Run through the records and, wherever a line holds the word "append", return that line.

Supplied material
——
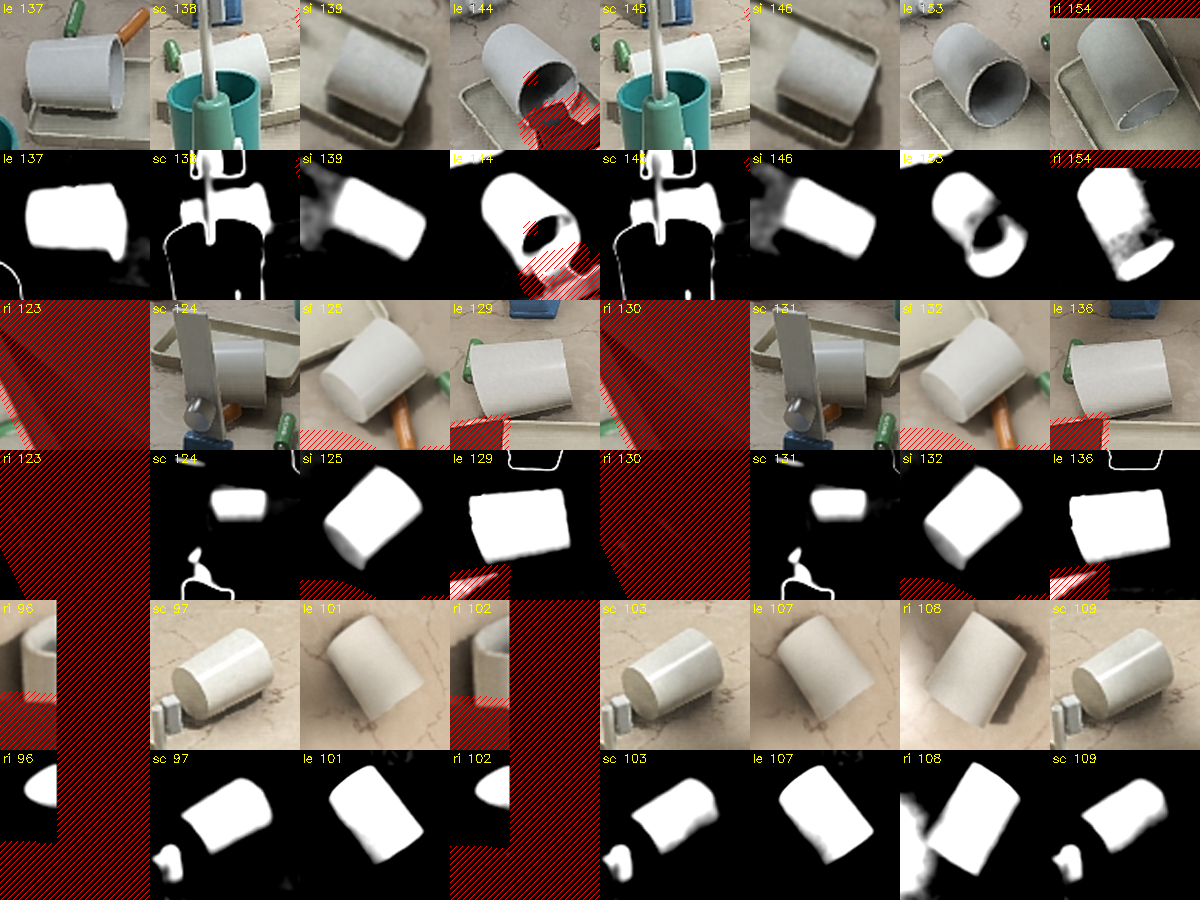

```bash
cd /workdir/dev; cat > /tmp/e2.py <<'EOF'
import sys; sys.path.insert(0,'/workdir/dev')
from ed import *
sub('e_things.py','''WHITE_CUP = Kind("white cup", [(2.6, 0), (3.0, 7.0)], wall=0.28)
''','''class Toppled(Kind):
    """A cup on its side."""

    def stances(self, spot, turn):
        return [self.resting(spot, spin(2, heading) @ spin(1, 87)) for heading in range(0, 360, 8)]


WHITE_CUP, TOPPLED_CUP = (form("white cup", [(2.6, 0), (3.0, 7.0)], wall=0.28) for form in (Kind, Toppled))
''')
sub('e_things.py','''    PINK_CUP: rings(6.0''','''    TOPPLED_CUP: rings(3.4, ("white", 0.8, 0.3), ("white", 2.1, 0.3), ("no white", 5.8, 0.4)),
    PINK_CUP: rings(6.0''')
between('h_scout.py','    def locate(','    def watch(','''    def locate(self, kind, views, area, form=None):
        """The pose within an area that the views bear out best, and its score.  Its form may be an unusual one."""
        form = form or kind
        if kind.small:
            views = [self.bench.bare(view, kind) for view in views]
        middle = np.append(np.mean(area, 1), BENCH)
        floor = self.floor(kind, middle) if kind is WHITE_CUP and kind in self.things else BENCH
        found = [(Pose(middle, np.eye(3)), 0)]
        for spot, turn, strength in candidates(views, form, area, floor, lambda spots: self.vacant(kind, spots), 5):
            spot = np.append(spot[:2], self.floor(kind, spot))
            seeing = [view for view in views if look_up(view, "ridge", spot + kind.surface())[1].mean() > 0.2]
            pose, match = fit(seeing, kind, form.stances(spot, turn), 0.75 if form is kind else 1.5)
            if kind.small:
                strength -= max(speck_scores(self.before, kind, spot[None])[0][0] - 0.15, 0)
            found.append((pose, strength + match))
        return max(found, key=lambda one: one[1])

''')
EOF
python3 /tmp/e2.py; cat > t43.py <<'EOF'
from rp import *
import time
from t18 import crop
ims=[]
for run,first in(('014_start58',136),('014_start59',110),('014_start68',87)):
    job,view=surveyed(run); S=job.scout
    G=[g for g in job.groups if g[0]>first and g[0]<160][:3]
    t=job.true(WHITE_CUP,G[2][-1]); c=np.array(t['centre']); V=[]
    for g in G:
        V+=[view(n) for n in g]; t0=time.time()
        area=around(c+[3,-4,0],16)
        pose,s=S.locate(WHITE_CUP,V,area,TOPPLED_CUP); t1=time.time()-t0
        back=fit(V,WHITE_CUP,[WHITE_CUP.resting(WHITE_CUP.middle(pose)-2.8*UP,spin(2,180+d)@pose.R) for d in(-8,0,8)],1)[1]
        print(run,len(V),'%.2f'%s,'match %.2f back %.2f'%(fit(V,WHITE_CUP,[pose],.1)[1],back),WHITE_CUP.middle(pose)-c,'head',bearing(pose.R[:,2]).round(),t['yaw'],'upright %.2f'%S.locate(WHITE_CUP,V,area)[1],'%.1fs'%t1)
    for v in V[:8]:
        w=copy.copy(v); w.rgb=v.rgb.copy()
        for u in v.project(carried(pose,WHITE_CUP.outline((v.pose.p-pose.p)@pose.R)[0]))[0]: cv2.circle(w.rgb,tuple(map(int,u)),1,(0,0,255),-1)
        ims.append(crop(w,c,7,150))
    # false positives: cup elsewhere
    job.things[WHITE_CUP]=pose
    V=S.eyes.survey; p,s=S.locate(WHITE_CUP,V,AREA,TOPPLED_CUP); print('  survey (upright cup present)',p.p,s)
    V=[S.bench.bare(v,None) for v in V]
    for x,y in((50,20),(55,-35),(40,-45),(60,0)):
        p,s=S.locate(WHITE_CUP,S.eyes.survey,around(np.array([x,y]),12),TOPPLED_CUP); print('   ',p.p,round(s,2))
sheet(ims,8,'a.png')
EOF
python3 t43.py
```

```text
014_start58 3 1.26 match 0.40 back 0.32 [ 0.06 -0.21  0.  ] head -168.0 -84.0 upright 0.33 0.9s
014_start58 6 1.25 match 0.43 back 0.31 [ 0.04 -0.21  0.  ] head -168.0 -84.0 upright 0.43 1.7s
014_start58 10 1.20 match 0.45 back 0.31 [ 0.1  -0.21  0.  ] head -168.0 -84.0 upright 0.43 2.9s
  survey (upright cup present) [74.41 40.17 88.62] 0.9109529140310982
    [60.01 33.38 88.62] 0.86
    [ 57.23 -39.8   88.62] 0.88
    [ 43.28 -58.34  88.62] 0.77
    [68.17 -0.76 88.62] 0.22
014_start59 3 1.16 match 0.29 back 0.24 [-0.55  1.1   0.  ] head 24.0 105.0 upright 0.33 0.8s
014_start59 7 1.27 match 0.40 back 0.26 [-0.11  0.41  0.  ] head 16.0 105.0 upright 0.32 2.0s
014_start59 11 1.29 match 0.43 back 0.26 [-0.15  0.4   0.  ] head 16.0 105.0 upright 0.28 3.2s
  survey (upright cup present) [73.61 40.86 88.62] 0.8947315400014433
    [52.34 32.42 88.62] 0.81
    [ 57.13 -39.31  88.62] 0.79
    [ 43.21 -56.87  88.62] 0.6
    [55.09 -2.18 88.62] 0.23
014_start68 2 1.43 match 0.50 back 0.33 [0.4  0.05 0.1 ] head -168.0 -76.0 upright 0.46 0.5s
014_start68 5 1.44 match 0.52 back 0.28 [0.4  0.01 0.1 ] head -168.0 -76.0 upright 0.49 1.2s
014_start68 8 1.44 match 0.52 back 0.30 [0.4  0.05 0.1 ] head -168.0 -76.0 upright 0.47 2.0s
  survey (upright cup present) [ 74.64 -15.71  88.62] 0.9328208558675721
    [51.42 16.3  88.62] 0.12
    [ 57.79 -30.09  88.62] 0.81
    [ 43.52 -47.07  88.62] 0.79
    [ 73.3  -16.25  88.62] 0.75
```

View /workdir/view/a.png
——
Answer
        middle = np.append(np.mean(area, 1), BENCH)
            spot = np.append(spot[:2], self.floor(kind, spot))
            found.append((pose, strength + match))
        ims.append(crop(w,c,7,150))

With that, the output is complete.